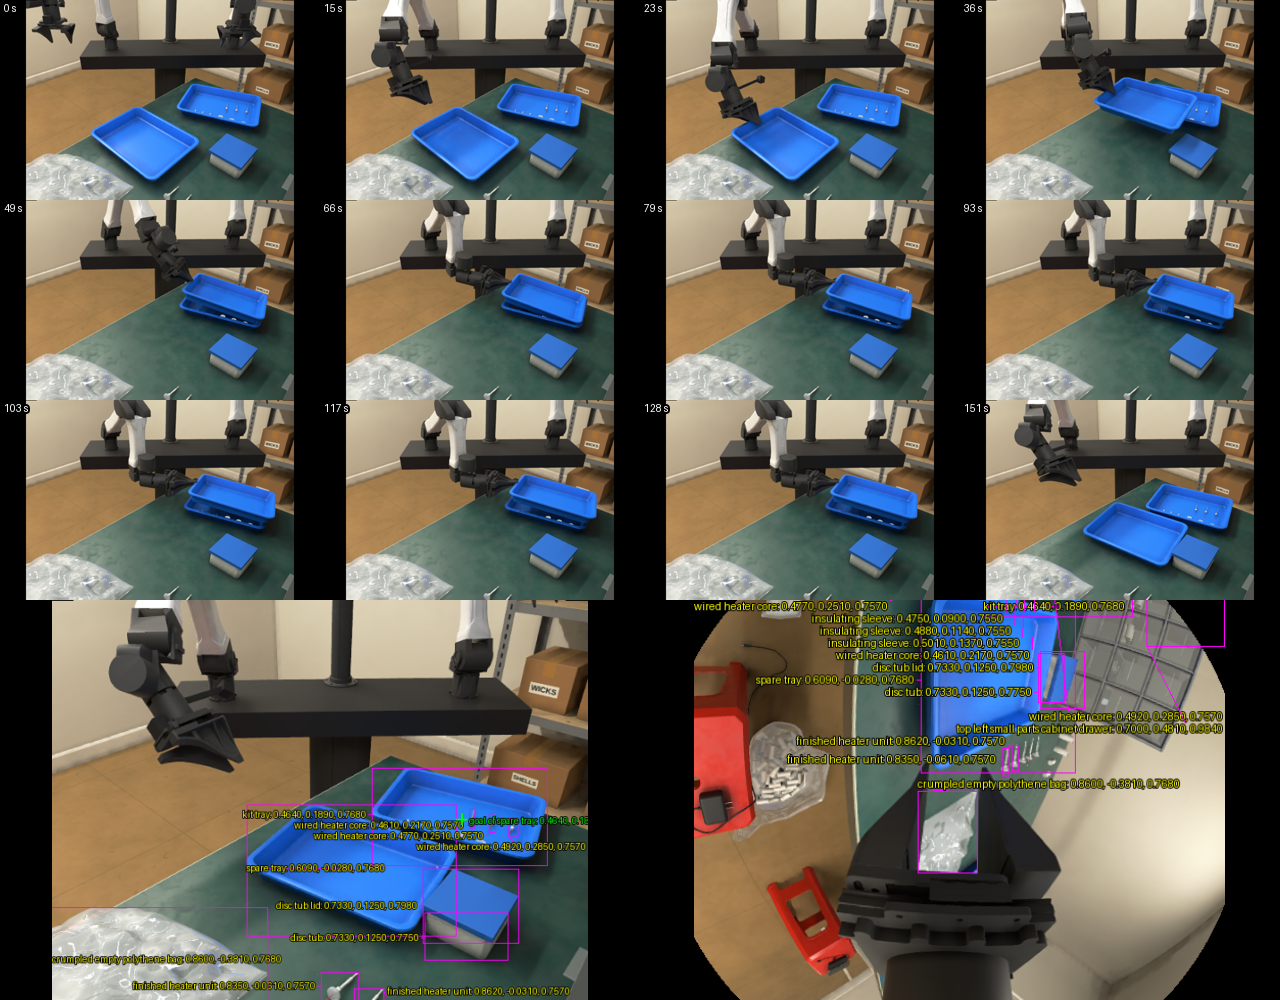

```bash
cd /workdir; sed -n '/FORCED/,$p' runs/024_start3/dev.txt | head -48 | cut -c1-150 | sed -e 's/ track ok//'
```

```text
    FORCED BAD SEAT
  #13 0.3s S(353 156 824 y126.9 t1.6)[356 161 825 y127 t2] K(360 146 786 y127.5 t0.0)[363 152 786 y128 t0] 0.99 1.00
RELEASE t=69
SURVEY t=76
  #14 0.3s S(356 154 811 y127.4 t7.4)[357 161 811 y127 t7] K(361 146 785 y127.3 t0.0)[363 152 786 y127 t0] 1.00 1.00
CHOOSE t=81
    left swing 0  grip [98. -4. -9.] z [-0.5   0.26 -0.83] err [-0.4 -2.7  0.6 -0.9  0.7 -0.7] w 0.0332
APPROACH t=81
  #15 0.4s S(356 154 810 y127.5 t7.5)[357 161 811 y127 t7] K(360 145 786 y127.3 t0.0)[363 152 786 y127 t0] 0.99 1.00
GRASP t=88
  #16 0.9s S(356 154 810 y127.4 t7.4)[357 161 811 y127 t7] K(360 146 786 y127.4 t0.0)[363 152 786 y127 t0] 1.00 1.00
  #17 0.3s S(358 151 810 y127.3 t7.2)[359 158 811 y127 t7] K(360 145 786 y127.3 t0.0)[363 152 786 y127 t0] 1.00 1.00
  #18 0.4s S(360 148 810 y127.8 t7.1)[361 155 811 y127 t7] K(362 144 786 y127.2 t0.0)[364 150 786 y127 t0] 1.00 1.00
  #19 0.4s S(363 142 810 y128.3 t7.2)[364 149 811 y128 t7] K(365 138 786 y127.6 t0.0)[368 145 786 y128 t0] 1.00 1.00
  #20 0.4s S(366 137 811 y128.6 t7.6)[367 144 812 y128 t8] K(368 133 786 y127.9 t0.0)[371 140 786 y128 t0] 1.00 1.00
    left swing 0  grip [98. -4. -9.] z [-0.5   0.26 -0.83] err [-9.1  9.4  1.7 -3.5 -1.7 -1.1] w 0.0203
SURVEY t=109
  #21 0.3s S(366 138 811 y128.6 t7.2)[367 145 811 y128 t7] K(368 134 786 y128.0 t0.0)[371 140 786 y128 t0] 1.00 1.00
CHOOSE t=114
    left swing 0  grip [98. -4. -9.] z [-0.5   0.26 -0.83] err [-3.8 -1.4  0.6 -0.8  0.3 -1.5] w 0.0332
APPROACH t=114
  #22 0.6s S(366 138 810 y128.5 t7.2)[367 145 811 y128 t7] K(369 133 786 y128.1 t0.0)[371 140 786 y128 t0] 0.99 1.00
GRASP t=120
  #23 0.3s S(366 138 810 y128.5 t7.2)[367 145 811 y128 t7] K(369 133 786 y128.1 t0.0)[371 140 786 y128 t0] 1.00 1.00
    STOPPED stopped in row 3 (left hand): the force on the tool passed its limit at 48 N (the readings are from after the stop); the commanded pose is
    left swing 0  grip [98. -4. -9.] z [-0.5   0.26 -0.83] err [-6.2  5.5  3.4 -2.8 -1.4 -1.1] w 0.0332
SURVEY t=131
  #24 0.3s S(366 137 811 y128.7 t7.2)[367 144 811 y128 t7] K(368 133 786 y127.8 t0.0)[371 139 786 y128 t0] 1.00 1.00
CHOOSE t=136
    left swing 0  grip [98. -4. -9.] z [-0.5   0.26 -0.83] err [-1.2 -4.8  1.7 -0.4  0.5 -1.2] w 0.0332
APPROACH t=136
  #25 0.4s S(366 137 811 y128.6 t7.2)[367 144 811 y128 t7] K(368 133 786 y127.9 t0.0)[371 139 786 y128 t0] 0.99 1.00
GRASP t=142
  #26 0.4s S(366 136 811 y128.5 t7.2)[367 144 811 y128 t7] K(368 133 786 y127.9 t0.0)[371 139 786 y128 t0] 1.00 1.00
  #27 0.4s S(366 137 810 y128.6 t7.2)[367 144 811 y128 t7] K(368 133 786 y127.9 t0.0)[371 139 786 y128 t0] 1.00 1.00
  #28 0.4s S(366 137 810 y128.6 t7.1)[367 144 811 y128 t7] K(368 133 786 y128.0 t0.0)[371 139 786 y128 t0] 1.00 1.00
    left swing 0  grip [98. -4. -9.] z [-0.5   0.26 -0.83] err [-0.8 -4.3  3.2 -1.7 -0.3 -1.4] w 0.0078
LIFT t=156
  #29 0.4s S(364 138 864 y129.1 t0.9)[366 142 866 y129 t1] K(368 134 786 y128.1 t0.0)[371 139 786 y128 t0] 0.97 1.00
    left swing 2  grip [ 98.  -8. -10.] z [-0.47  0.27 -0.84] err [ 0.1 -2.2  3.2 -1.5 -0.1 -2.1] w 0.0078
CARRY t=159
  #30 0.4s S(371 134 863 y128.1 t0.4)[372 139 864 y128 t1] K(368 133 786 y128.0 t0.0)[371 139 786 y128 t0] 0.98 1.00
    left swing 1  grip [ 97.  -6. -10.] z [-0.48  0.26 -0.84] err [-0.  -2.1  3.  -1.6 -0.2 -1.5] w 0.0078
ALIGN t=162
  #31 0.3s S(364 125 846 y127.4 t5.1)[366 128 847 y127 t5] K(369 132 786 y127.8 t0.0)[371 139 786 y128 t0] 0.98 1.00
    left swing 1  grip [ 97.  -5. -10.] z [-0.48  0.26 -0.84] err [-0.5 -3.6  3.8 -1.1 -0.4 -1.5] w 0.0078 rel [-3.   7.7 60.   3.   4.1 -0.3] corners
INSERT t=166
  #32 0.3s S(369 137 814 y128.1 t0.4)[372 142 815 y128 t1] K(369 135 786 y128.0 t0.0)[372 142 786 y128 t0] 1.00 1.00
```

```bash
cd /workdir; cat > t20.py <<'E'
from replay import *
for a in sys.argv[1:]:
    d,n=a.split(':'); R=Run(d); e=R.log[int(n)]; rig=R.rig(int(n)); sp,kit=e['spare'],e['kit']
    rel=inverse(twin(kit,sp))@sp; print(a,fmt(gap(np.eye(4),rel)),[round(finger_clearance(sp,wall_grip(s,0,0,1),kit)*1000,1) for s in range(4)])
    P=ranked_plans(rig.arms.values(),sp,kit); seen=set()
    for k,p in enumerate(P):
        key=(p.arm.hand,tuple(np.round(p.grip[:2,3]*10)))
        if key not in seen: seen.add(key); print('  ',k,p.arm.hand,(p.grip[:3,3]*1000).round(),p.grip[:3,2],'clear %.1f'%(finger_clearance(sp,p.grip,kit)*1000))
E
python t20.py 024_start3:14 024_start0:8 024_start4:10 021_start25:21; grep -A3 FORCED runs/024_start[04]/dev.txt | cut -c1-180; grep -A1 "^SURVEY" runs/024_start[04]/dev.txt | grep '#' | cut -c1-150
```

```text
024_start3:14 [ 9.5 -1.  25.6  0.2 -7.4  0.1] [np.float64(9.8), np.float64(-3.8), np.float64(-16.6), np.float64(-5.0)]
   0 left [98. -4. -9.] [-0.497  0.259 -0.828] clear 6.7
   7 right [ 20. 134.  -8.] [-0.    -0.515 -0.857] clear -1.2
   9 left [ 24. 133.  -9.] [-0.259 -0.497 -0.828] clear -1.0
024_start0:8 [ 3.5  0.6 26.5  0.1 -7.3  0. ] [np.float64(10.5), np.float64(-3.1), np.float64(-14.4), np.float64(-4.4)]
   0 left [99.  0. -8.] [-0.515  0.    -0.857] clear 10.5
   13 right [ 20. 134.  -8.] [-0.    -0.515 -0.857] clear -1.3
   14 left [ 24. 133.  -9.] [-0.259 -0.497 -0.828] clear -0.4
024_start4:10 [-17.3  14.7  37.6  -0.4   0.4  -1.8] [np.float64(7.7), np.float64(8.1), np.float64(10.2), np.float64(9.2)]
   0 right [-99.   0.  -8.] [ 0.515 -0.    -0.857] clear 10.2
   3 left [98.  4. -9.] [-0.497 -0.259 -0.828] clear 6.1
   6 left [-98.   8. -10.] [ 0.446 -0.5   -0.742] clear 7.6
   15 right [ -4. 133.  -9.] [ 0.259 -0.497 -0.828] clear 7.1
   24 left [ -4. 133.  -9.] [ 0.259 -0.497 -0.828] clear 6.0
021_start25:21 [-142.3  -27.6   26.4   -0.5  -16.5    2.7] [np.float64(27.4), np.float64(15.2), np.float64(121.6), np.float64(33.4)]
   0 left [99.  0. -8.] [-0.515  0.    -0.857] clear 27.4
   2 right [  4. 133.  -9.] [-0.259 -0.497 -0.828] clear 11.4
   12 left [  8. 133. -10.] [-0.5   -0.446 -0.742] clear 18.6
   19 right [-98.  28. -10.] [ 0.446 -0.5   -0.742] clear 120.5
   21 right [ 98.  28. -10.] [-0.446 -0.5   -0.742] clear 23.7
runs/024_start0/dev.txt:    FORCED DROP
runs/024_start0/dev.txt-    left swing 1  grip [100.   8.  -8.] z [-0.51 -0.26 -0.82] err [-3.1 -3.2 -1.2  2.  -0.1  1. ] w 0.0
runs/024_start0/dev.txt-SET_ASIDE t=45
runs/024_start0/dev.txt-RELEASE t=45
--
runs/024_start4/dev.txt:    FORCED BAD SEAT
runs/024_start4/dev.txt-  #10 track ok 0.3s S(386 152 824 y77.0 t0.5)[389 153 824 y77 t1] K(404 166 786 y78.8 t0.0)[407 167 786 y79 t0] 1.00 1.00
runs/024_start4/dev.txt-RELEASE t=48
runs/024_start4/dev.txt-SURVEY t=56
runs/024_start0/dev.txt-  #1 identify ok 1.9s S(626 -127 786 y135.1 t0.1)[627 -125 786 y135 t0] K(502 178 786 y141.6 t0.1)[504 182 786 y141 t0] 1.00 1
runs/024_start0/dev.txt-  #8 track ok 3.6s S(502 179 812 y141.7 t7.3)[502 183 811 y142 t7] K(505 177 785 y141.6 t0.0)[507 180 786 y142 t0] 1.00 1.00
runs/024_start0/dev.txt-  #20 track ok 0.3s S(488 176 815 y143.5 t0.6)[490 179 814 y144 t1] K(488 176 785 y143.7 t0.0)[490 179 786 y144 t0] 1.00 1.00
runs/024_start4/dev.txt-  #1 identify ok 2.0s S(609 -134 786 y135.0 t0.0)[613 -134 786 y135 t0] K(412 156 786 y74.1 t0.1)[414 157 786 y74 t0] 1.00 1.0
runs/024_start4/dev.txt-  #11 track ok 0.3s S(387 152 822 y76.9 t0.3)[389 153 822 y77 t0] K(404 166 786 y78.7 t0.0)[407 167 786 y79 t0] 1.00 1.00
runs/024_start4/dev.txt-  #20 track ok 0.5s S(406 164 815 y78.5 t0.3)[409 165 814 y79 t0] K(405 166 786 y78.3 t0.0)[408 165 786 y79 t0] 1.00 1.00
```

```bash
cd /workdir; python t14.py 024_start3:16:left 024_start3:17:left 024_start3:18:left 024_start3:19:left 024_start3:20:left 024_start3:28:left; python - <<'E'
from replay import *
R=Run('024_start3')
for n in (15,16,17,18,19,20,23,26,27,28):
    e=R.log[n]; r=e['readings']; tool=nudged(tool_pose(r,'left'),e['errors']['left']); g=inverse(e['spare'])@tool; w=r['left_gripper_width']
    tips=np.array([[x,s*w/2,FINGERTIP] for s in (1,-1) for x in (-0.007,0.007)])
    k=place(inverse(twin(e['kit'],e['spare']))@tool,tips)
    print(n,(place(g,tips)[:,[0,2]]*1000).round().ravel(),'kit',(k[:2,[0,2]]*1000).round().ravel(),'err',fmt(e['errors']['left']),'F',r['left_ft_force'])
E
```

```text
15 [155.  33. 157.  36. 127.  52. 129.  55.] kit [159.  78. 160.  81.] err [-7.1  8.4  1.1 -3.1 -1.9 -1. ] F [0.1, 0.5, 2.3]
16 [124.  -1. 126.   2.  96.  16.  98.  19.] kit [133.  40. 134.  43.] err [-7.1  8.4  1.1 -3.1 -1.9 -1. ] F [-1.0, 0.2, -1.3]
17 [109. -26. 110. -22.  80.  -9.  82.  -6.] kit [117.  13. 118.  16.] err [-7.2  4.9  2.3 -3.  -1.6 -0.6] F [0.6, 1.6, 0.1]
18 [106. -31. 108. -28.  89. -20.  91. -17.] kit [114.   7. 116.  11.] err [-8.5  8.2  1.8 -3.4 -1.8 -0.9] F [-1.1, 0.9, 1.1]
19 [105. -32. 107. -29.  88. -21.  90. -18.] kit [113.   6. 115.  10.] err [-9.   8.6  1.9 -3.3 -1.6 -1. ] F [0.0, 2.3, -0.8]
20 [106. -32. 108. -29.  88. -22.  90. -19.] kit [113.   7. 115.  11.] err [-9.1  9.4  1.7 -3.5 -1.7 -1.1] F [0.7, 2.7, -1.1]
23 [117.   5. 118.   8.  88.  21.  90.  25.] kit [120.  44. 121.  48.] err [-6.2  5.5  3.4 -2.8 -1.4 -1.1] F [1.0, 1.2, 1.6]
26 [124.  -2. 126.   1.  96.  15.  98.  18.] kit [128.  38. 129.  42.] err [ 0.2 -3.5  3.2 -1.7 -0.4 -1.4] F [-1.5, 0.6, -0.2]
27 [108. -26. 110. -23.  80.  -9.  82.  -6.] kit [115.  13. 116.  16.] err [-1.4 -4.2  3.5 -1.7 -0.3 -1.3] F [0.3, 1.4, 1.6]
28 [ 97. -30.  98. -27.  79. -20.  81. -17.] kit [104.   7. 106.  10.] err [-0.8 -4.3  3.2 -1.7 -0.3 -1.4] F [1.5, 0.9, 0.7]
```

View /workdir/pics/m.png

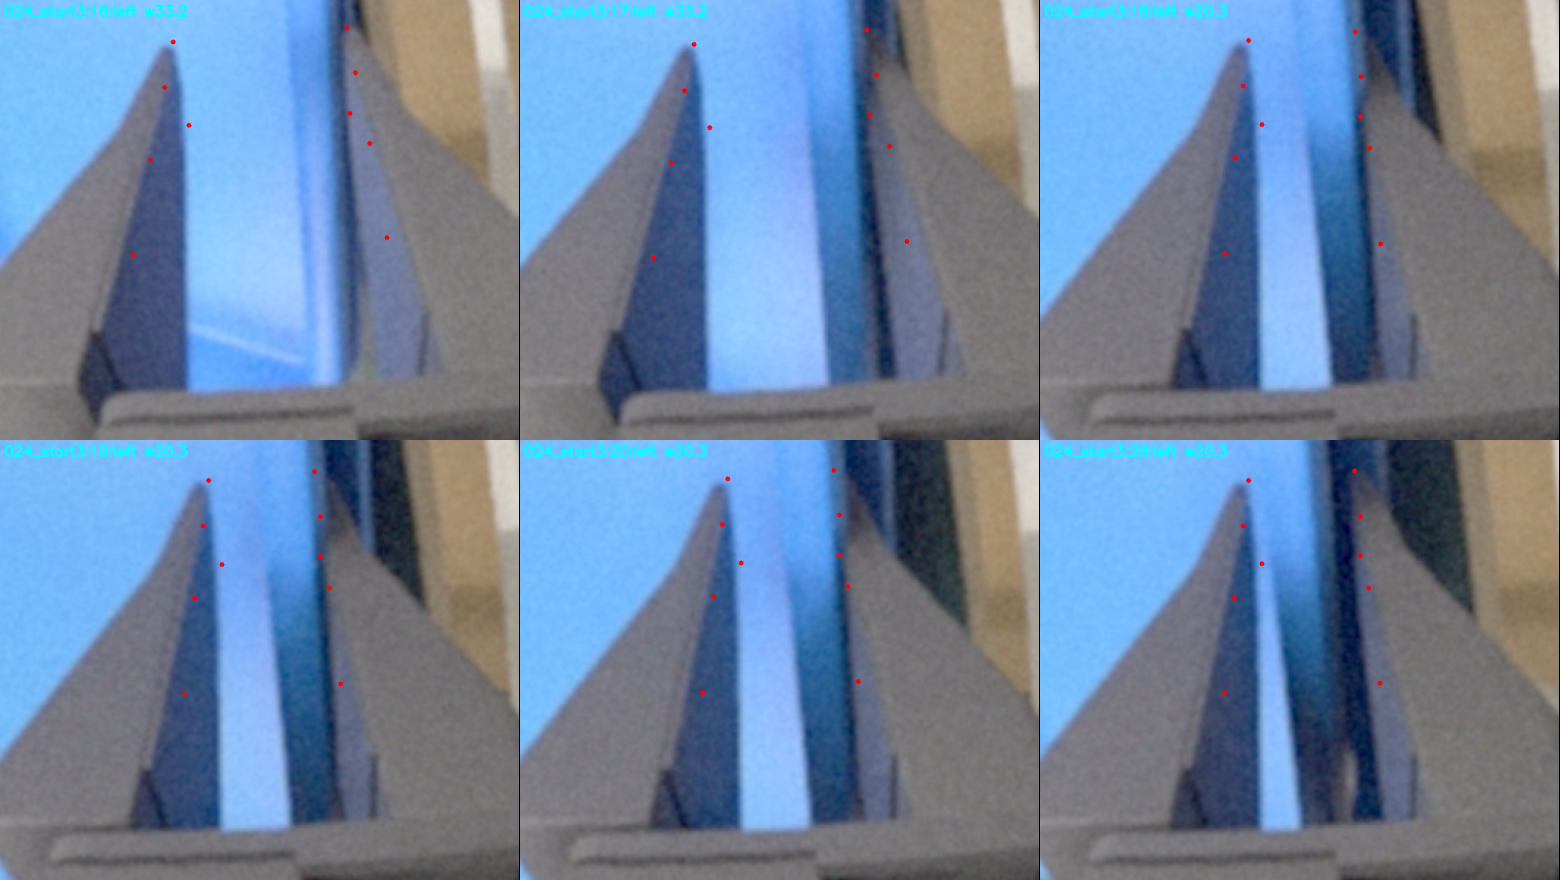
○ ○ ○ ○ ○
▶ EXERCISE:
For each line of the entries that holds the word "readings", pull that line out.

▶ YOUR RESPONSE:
    STOPPED stopped in row 3 (left hand): the force on the tool passed its limit at 48 N (the readings are from after the stop); the commanded pose is
    e=R.log[n]; r=e['readings']; tool=nudged(tool_pose(r,'left'),e['errors']['left']); g=inverse(e['spare'])@tool; w=r['left_gripper_width']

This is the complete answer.